Ok, so I took the headlight out today and inspected it through the back caps for possible hints of why the LED rings wouldn't work. A quick test with a probe revealed that the headlight plug does indeed supply the current to the parking lights so it must be the headlight assembly that has failed to work. Obviously, there's so much stuff inside them it is not possible to have a thorough inspection on the guts without taking the whole headlight apart. Which I believe is only possible by heating around the plexi glass and cutting the glue used to bond it all together. So of course I didn't do that.
However, I was able to see a tiny white connector that sits on top of the bigger of the two LED rings (around 5-6 o'clock if you look from the back though one of the holes). The little connector had 5 smaller gauge wires coming out of it (all black). By visually tracing those black wires I was able to see that they turn into 5 heavier gauge wires, coloured black, blue, grey, red and brown. This also corresponded to the same colour coded wires that go into side indicator (a bunch of LED lights there too). So it appears that LED lights in those headlights all have the same 5 colours. Great.

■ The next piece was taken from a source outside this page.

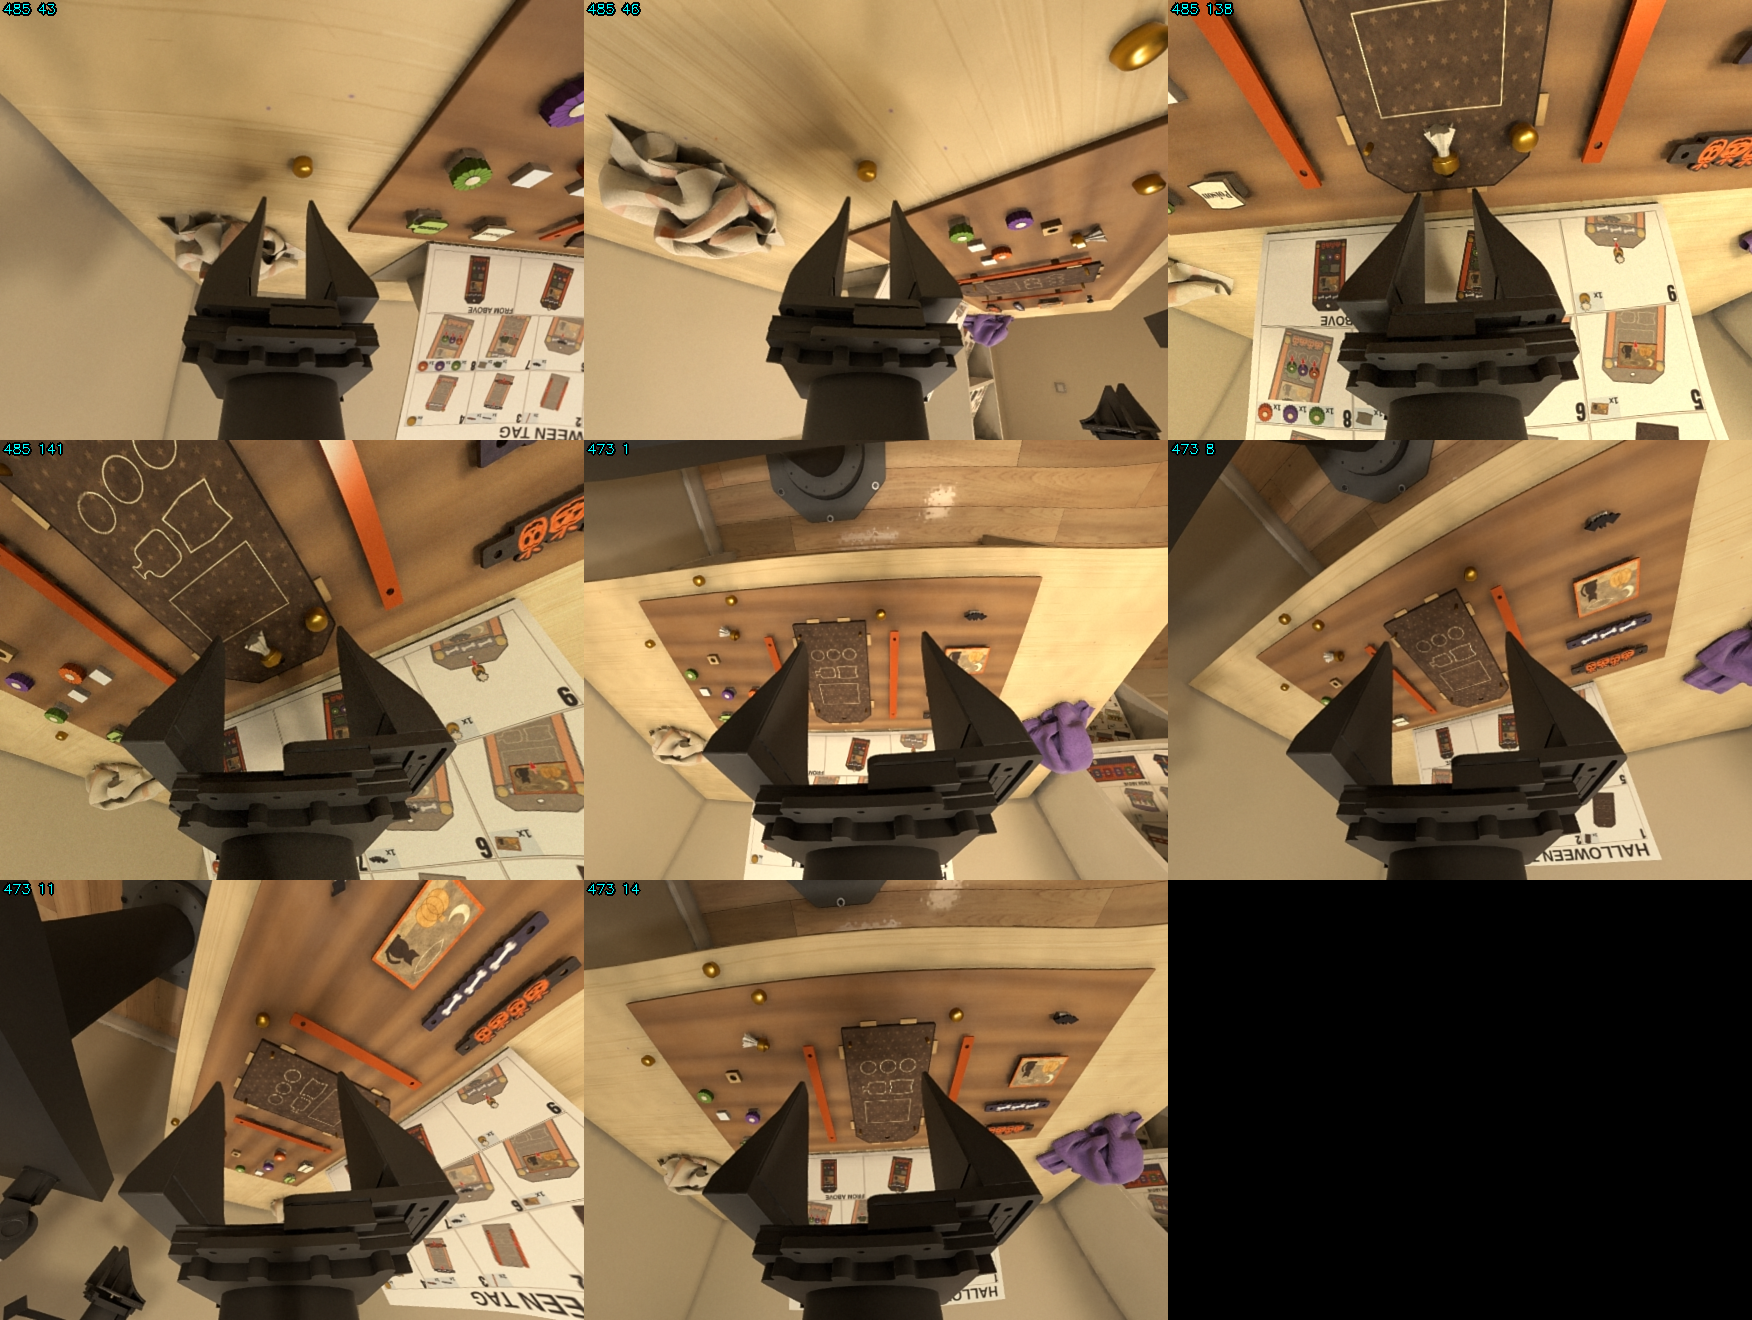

The wires (now all colour coded) go into a control module which sits at the back of the headlight (there's also a couple of similar ones on the bottoms but they do not control the halo lights). I swapped out the modules with the working headlight and voila, the halos all worked fine again. The p/n for the module is 1 307 329 241. Land Rover sells them at £300 something +VAT but there's a few on eBay ranging from £25 to £85 both new and pre-owned. I've ordered one that was taken off a new headlight so will hopefully get it tomorrow.
Think I was lucky with this one. Could have been the whole headlight but it's only an hour or so messing with taking the lights off and £50 for the replacement ballast.
Happy motoring and I hope this helps someone with the same problem.